IVIV20: They both knew, 356-359
Michael Bailey
michael.lee.bailey at gmail.com
Fri Jan 22 05:17:04 CST 2010
Mark Kohut wrote:
> Or For Interpretation (my preference):
>
> Let's take "The Preserved". What is Pynchon intending is being preserved; should have been preserved?
>
playing with the notion, the name of Preserved came about from its
survival of an "explosion in a Canadian port."
toggle that capsule description, pull out a few stops, mess with it -
"a war in a British colony"
the American Revolution...
but anyway...
the devout who survived the American Revolution, remembering the grace
of their continuance,
built some sense of gratitude and humility into (I keep wanting to
broaden the ship to "ship of state"
- it just seems so apposite!) the American Enterprise, and its
documents speak of freedom and liberty and justice...
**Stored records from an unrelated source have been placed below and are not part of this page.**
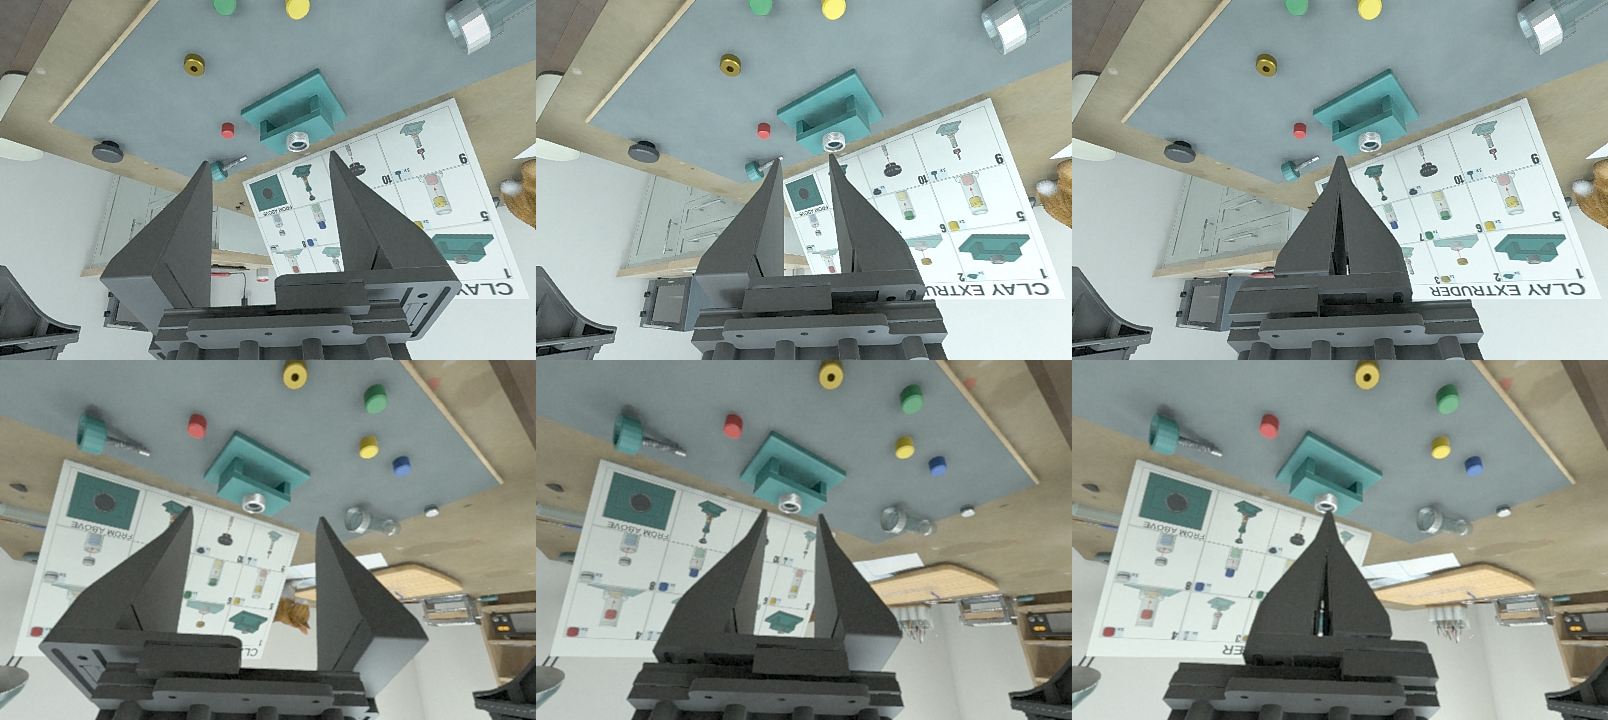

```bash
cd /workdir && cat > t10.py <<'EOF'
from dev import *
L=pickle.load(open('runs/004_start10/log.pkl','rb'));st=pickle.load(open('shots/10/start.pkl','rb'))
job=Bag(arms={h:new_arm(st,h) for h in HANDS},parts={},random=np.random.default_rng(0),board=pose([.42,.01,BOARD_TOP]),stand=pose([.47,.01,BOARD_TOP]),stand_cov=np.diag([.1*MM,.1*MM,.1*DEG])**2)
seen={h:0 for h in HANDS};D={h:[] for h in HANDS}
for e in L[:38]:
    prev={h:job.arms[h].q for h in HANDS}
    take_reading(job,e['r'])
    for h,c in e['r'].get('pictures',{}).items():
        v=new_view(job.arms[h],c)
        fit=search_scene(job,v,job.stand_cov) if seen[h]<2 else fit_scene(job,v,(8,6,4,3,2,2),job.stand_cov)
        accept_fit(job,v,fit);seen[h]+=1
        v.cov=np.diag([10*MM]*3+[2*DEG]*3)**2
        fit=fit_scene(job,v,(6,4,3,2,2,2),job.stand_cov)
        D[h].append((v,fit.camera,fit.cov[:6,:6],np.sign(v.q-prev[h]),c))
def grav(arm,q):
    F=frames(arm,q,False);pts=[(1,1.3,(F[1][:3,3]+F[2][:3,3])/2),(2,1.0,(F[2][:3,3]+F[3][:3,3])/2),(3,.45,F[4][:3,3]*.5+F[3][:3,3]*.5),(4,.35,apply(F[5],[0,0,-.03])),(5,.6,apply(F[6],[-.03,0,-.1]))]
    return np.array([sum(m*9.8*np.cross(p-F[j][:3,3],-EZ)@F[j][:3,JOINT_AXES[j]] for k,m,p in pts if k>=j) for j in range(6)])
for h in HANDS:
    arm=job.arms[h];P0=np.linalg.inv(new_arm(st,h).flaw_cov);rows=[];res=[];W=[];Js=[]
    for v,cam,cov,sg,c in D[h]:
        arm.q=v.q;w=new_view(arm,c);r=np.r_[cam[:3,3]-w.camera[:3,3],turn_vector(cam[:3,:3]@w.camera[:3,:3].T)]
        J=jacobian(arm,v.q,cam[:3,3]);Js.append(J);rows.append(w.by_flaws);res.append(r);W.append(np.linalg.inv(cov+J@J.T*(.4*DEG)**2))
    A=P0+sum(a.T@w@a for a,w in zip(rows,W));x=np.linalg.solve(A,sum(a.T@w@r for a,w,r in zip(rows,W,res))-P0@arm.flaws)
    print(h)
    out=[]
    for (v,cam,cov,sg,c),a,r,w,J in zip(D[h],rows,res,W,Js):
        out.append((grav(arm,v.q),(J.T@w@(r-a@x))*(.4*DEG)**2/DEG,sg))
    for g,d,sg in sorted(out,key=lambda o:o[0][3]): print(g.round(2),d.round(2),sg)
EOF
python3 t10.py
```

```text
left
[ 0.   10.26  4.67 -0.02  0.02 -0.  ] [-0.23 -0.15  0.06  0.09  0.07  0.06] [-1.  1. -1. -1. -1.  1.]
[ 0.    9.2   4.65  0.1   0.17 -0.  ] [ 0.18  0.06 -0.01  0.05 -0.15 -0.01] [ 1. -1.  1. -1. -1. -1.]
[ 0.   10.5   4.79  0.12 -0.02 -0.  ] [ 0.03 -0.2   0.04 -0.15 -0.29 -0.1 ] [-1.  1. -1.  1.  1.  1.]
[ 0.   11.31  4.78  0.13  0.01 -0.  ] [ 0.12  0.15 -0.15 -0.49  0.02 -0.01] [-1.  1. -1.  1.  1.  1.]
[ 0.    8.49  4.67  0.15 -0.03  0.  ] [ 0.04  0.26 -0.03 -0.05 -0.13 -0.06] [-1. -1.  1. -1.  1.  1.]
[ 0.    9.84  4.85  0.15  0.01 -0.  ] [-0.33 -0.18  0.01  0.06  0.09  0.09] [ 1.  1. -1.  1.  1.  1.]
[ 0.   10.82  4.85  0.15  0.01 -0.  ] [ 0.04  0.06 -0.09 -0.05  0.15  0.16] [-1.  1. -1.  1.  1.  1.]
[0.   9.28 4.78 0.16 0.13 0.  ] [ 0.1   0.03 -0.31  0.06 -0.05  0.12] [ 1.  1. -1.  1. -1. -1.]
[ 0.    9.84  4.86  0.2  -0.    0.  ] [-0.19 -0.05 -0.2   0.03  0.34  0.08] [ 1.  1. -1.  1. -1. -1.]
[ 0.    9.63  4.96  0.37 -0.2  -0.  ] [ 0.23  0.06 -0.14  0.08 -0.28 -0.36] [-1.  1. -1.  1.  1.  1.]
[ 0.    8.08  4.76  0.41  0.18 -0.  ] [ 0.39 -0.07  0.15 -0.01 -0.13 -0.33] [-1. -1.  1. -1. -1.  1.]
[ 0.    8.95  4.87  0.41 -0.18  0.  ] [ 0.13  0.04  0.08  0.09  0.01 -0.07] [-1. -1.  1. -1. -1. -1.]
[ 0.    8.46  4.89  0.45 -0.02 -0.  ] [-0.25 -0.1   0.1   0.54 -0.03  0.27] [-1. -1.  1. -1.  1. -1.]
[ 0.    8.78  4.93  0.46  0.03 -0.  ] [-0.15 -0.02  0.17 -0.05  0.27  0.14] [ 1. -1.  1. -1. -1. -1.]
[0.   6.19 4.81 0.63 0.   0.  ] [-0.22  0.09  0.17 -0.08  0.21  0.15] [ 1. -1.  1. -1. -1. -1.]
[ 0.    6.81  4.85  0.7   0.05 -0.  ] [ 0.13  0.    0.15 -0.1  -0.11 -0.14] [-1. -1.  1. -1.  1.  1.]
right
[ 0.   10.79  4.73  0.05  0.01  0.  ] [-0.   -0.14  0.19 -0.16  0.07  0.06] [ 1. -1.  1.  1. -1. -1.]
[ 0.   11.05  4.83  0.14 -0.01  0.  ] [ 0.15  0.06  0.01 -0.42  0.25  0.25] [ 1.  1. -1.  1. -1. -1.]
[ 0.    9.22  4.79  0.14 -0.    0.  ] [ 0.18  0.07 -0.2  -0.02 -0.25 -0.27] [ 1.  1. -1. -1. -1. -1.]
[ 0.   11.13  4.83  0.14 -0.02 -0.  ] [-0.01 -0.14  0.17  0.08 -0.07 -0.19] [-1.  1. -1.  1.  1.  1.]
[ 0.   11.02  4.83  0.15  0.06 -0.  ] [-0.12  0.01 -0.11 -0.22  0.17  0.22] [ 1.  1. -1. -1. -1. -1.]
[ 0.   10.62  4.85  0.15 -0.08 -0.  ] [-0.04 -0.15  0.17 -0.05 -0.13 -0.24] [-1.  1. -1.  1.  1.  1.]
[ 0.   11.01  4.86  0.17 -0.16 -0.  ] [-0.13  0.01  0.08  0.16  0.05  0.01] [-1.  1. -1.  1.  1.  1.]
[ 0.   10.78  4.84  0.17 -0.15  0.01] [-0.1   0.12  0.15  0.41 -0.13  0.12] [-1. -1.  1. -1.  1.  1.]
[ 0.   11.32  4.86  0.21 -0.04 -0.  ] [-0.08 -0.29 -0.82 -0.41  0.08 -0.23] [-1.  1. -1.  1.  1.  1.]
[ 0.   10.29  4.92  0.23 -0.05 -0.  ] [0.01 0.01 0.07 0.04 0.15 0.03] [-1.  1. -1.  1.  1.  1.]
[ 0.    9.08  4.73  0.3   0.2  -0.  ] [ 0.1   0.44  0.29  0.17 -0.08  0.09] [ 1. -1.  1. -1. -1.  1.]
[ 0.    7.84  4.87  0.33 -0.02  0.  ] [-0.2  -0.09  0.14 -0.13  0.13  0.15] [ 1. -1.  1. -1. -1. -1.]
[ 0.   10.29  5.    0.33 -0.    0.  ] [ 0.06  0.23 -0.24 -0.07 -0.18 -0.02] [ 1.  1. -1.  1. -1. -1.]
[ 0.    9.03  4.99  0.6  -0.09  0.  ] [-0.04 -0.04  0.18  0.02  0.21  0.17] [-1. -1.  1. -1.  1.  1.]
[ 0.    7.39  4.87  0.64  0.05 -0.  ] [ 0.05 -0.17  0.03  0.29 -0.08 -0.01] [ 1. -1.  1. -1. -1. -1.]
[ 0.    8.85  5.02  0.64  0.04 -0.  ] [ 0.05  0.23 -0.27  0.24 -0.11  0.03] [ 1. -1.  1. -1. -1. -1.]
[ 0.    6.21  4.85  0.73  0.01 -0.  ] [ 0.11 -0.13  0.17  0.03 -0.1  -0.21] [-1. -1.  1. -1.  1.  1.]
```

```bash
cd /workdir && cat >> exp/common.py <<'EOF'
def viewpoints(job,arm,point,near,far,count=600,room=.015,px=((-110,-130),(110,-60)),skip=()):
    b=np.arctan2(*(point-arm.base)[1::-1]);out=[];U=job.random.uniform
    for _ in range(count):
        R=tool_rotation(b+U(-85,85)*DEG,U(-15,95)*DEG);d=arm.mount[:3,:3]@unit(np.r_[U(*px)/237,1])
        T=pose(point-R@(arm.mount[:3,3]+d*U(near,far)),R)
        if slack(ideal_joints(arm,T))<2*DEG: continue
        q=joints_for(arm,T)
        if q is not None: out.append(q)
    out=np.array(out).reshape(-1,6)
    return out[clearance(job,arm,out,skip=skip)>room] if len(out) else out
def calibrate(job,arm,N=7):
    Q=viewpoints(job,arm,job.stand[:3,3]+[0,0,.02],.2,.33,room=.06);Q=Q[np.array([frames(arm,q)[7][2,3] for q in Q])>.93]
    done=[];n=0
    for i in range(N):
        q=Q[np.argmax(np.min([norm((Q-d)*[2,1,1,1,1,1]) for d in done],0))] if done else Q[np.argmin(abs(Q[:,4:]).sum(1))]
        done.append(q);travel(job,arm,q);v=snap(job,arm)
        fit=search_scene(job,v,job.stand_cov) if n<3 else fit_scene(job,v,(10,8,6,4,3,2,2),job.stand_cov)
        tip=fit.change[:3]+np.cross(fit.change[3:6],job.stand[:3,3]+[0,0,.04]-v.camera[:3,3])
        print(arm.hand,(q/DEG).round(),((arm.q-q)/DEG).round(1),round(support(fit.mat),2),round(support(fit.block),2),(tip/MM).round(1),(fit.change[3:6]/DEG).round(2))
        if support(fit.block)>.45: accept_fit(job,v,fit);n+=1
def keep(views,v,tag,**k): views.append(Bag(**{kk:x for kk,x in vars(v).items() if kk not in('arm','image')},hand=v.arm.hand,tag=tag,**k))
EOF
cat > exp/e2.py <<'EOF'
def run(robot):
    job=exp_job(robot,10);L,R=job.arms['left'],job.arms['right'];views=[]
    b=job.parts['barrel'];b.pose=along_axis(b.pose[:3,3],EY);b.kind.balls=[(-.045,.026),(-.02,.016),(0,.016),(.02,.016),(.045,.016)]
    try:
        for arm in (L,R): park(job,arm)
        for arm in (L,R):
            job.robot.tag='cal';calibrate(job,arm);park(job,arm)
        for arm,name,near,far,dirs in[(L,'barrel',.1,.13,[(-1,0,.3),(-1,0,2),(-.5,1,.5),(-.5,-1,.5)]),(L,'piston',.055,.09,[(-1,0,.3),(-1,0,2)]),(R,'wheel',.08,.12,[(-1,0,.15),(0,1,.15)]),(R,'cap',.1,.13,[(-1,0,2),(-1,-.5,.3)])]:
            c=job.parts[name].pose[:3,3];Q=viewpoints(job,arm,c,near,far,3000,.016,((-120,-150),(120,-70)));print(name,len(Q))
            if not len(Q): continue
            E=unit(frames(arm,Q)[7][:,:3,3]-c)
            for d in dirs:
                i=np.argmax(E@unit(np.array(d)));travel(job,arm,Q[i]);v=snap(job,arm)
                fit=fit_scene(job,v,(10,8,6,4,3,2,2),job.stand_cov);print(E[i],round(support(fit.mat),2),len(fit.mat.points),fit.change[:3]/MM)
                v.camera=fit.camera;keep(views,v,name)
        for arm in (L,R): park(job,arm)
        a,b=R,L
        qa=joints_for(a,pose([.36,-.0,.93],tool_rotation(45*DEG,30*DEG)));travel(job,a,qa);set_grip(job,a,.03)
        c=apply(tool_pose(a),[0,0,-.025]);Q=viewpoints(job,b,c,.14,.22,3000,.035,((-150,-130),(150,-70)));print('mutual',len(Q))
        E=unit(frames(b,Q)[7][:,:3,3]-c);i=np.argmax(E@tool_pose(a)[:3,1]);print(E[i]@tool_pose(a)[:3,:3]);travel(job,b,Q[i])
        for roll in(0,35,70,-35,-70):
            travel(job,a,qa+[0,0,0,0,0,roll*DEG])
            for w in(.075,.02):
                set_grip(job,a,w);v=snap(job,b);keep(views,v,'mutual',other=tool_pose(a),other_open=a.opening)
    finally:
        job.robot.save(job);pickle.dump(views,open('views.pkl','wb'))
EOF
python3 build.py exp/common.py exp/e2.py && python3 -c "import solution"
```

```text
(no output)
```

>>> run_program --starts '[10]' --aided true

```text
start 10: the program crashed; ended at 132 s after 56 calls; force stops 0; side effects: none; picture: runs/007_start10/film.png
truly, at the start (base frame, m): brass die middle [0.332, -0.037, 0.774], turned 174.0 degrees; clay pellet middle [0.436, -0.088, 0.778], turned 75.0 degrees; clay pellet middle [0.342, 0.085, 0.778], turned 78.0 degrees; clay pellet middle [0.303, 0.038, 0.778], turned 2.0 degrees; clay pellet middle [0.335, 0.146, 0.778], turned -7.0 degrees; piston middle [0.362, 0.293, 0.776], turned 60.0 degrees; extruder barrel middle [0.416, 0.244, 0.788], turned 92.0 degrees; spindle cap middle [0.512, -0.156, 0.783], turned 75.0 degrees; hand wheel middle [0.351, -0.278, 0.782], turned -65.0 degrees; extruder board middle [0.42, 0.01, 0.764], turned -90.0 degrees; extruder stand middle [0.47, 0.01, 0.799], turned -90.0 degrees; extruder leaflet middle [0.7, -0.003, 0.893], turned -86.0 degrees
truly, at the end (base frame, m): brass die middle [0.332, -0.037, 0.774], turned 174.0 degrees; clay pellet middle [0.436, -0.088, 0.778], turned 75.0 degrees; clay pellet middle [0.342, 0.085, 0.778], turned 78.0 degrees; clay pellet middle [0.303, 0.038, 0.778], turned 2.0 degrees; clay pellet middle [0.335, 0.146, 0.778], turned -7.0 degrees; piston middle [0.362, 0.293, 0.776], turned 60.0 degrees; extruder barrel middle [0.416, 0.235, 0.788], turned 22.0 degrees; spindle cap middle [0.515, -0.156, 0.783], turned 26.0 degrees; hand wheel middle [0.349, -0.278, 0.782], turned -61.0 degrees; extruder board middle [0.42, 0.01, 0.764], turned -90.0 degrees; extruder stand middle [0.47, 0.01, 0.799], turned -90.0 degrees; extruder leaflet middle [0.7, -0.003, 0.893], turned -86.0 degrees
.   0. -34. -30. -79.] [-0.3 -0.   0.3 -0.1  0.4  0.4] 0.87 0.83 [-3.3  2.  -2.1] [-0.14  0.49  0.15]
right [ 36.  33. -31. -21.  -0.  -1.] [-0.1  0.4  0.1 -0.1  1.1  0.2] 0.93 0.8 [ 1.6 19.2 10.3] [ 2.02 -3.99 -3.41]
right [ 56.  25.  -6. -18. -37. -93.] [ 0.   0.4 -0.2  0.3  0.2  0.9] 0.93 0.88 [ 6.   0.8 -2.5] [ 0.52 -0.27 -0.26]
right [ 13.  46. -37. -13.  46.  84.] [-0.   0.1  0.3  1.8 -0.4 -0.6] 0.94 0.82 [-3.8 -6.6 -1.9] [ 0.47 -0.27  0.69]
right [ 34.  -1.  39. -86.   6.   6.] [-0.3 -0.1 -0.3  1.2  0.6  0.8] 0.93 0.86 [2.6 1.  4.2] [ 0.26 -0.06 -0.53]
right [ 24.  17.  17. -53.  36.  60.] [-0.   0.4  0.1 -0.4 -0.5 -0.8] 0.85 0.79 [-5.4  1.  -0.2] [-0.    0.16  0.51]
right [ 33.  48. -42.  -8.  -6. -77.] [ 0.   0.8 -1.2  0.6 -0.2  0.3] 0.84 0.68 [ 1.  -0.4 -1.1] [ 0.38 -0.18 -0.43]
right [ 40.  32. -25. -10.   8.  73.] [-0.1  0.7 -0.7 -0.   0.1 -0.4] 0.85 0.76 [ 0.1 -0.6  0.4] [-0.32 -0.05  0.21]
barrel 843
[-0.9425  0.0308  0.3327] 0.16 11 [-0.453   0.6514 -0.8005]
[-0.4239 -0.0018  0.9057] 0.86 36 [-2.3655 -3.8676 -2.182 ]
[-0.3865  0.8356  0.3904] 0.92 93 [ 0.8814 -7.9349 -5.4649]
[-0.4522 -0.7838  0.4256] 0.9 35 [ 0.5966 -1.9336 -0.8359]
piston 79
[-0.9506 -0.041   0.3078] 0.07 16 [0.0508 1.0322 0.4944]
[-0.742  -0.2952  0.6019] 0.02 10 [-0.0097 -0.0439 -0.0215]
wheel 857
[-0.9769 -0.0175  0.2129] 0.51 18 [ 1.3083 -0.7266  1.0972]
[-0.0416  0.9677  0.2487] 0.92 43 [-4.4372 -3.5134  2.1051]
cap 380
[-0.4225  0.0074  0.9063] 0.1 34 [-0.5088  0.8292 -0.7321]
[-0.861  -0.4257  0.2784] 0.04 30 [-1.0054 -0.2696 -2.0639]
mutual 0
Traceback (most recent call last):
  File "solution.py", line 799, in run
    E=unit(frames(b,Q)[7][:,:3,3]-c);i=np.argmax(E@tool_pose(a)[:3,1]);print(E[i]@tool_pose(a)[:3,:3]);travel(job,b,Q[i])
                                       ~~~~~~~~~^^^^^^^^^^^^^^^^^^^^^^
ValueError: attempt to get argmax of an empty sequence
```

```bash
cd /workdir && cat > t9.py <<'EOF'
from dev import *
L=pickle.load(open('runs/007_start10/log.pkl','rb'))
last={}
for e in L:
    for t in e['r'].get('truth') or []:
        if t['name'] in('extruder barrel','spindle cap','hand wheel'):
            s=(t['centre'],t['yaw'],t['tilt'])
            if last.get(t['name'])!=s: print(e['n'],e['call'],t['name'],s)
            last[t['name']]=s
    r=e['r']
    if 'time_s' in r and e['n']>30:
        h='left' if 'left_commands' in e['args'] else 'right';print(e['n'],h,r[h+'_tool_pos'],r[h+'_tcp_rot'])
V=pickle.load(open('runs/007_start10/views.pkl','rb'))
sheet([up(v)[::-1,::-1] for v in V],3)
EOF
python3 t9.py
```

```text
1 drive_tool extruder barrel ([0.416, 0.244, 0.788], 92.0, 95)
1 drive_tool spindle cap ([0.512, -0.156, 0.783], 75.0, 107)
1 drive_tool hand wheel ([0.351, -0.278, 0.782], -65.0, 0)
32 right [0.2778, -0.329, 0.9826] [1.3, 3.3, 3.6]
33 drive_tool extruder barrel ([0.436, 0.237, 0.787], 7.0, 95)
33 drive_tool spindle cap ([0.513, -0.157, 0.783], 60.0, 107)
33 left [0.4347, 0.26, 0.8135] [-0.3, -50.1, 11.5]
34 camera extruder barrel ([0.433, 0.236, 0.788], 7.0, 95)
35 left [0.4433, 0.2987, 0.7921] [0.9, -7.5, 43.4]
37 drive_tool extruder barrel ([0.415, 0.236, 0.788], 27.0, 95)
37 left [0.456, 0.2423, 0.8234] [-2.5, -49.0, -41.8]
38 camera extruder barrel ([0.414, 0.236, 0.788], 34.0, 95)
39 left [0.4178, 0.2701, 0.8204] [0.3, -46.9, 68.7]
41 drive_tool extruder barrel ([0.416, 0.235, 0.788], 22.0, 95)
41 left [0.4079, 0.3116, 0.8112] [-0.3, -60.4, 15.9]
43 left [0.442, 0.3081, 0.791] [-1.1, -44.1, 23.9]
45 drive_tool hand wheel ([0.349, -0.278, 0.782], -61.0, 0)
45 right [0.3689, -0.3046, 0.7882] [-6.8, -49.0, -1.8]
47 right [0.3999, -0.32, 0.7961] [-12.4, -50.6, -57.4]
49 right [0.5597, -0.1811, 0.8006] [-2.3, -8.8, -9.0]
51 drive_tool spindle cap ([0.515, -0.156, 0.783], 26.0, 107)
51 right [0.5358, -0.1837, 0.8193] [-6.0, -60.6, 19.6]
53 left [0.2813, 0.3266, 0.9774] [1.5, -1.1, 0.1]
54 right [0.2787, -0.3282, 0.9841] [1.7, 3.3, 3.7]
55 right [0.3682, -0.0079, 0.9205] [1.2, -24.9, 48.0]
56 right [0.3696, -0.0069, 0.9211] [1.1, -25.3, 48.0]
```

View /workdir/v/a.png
the country was young then with God on its side, in the words of Bob Dylan
bright was the spirit in many a way, as Steppenwolf said in "Monster"
and then at some point there was a revisioning, repurposing,
retooling, a la Stupendica in AtD,
which reflects Eisenhower's statement about each weapon that's made
represents a theft from peaceful production...
For instance, the way the steep hills of Doc's town appear almost as
flatlands when viewed from
out on the water
(a shrinkage similar to the scale of the map that Cyprian gets to use
in _Against the Day_)
- just as things that, considered "qua" themselves, are screeching
injustices, such as napalm or white phosphorus,
things that ought to be deal-breakers for gosh sakes - "oh, if that's
going to be required, we'll simply have to find another way" -
when viewed from the Oval Office while pursuing the Great Game look
like simply means to an end...
(that "steep hill" that Doc's car finds challenging equates to one's
personal morality, when
it's one's own choice - am I going to kill that person, umm no that's
bad - unable to charge up the grade, but it looks like
nothing much at all when you're out on the water, or when you're doing
things in the interest of national security,
or - as Doc has found out - in pursuance of your case...)
So, I'm suggesting, that the name "Preserved" is given to the ship so
its owners and those who fare forth in it
remember that it has been preserved, and remember God's mercy in the
performance of their own missions
and the renaming as "Golden Fang" reflects a decky-dance which is all
too common -
reminiscent of the passage in AtD where they talk about how a
pilgrimage becomes a crusade
(or words to that effect) when one decides to bring weapons along
or that passage in M&D where there's a huge religious revival and
people are genuinely moved and begin
to "change their lives", but after awhile another tendency takes hold
and they begin to forget...
I suggest that the name Preserved seems to have come from a repentant
and grateful impulse
and that somebody really meant to start doing things differently
(like the Alan Alda character in "Grand Canyon" who after his
near-death experience starts making plans
to produce inspirational movies but his backers' inertia pulls him
back down into slimy exploitative violence-fests...)
This is all rather impressionistic and not rigorous.
However, those are some of my strong impressions about "Preserved/Golden Fang"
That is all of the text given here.